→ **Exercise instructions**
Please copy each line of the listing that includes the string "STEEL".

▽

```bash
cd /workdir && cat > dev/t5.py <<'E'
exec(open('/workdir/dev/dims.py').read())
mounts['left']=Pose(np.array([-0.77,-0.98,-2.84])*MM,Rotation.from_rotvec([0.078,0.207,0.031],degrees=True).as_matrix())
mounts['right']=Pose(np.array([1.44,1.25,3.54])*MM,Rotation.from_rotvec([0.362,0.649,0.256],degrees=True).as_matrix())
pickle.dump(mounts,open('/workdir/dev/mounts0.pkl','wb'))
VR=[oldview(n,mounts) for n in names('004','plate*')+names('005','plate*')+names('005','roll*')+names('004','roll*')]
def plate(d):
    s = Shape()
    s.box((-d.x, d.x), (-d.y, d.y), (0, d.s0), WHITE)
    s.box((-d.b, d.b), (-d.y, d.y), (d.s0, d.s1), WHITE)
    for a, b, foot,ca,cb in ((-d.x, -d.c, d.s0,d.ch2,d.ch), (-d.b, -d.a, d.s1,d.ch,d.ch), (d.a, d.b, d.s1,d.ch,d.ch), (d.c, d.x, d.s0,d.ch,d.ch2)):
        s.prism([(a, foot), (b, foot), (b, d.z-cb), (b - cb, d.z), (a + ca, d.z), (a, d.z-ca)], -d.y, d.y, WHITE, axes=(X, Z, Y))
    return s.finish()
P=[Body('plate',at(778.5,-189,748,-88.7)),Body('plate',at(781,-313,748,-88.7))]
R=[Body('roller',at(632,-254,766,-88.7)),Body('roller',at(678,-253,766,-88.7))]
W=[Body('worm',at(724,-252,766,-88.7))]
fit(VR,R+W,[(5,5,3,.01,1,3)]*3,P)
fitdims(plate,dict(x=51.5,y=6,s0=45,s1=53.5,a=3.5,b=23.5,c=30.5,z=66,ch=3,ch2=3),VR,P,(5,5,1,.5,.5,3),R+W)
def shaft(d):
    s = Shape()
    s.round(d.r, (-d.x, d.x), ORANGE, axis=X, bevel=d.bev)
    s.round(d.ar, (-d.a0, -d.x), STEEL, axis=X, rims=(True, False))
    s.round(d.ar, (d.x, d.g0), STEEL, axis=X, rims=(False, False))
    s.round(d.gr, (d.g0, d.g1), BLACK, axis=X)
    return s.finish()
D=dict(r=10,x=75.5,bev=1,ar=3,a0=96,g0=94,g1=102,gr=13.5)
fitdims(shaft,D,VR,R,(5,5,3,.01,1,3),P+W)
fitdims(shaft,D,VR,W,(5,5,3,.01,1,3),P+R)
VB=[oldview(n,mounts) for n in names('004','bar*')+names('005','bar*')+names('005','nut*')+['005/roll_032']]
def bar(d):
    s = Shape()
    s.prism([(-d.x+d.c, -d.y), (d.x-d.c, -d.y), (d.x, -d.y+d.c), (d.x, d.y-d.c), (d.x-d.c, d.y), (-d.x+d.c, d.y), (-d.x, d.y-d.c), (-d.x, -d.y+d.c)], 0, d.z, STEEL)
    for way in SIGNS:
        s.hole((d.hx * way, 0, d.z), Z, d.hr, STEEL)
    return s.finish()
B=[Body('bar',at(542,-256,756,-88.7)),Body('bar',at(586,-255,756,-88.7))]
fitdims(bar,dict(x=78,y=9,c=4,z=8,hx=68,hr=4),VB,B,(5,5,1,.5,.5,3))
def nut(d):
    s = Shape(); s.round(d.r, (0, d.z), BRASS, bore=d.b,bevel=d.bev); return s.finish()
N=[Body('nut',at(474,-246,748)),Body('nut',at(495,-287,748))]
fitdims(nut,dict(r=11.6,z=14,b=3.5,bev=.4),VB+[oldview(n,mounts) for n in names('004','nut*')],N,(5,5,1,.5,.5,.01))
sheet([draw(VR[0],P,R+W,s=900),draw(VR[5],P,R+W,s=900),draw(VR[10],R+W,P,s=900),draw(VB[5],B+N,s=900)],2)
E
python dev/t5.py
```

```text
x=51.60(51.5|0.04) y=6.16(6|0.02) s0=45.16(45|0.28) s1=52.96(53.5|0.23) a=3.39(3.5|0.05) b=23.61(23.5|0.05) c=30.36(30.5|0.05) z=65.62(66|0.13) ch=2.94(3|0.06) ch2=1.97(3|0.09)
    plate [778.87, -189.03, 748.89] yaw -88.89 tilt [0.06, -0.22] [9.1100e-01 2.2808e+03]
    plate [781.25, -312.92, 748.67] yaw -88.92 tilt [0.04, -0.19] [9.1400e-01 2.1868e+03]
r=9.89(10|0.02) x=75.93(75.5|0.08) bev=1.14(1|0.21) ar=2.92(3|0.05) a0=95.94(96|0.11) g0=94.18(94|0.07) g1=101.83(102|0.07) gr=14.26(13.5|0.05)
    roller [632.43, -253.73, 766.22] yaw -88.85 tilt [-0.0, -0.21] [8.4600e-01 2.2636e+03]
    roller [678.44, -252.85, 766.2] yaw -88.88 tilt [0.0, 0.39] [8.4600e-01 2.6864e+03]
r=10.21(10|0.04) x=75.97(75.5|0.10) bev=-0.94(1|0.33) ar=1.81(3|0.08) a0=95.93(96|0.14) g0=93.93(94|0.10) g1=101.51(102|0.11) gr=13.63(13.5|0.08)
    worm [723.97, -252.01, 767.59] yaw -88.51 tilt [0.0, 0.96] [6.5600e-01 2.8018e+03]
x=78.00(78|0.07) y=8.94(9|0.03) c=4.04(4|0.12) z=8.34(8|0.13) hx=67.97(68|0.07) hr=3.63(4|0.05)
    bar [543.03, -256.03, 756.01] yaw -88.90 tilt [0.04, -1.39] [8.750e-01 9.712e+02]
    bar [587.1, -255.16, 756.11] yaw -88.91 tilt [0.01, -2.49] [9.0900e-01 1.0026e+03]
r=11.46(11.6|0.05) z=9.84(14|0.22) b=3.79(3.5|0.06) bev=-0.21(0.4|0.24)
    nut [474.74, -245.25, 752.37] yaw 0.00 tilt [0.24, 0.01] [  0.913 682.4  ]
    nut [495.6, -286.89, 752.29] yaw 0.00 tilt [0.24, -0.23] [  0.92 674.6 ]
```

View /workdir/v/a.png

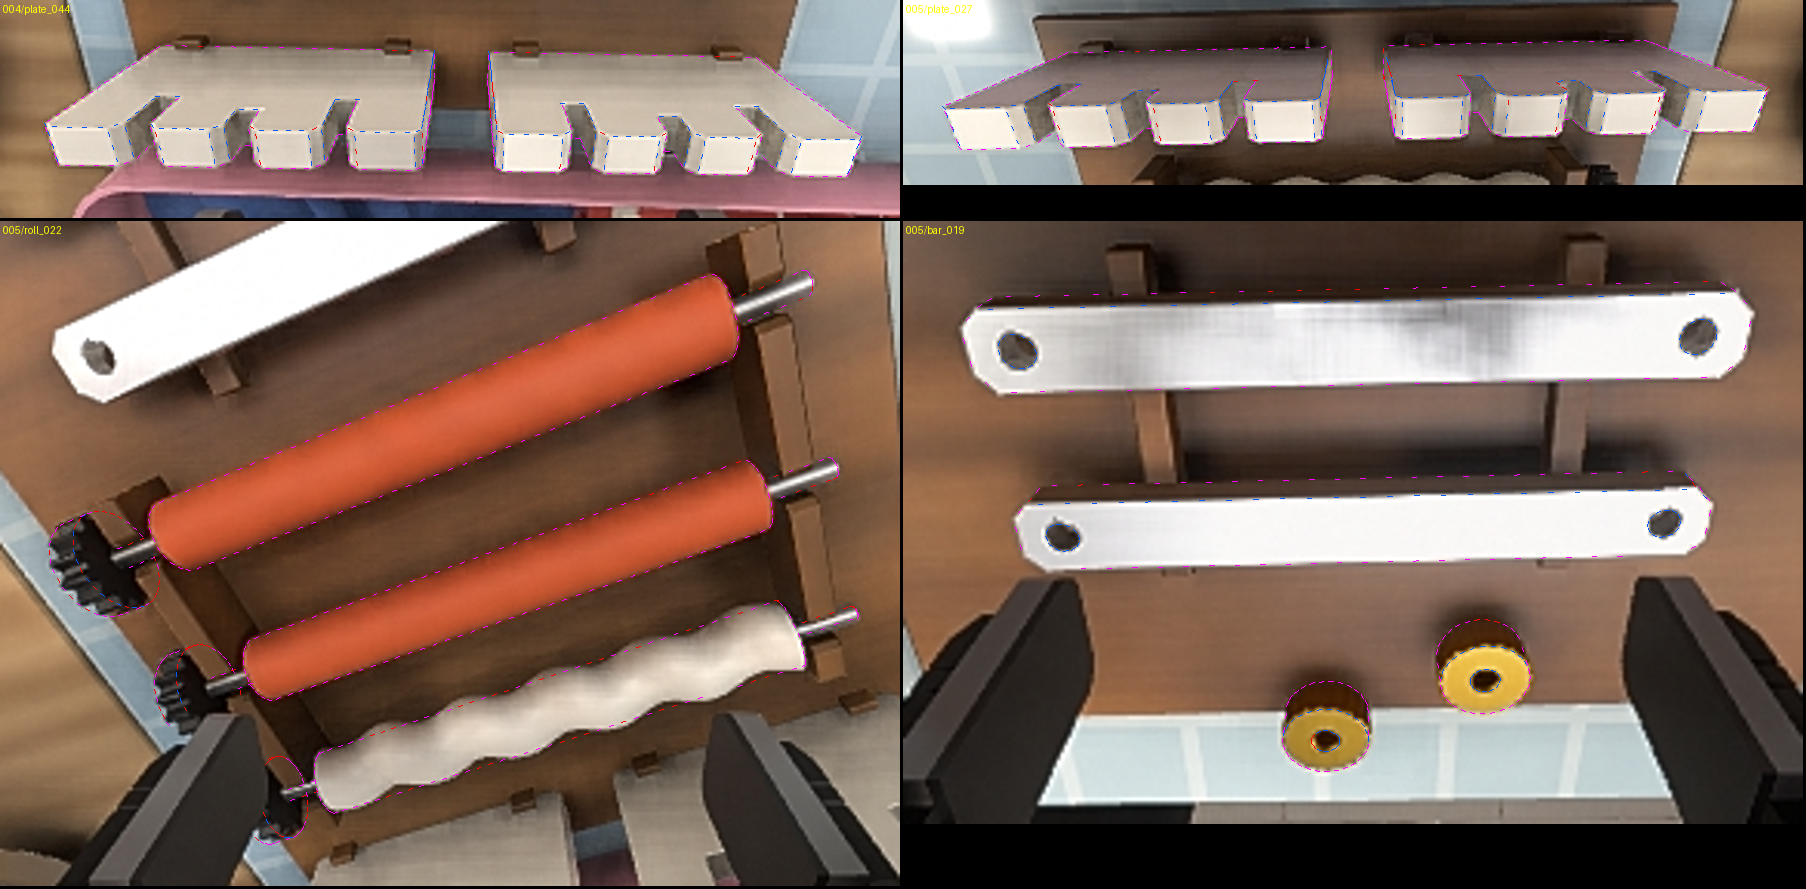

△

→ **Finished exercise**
    s.round(d.ar, (-d.a0, -d.x), STEEL, axis=X, rims=(True, False))
    s.round(d.ar, (d.x, d.g0), STEEL, axis=X, rims=(False, False))
    s.prism([(-d.x+d.c, -d.y), (d.x-d.c, -d.y), (d.x, -d.y+d.c), (d.x, d.y-d.c), (d.x-d.c, d.y), (-d.x+d.c, d.y), (-d.x, d.y-d.c), (-d.x, -d.y+d.c)], 0, d.z, STEEL)
        s.hole((d.hx * way, 0, d.z), Z, d.hr, STEEL)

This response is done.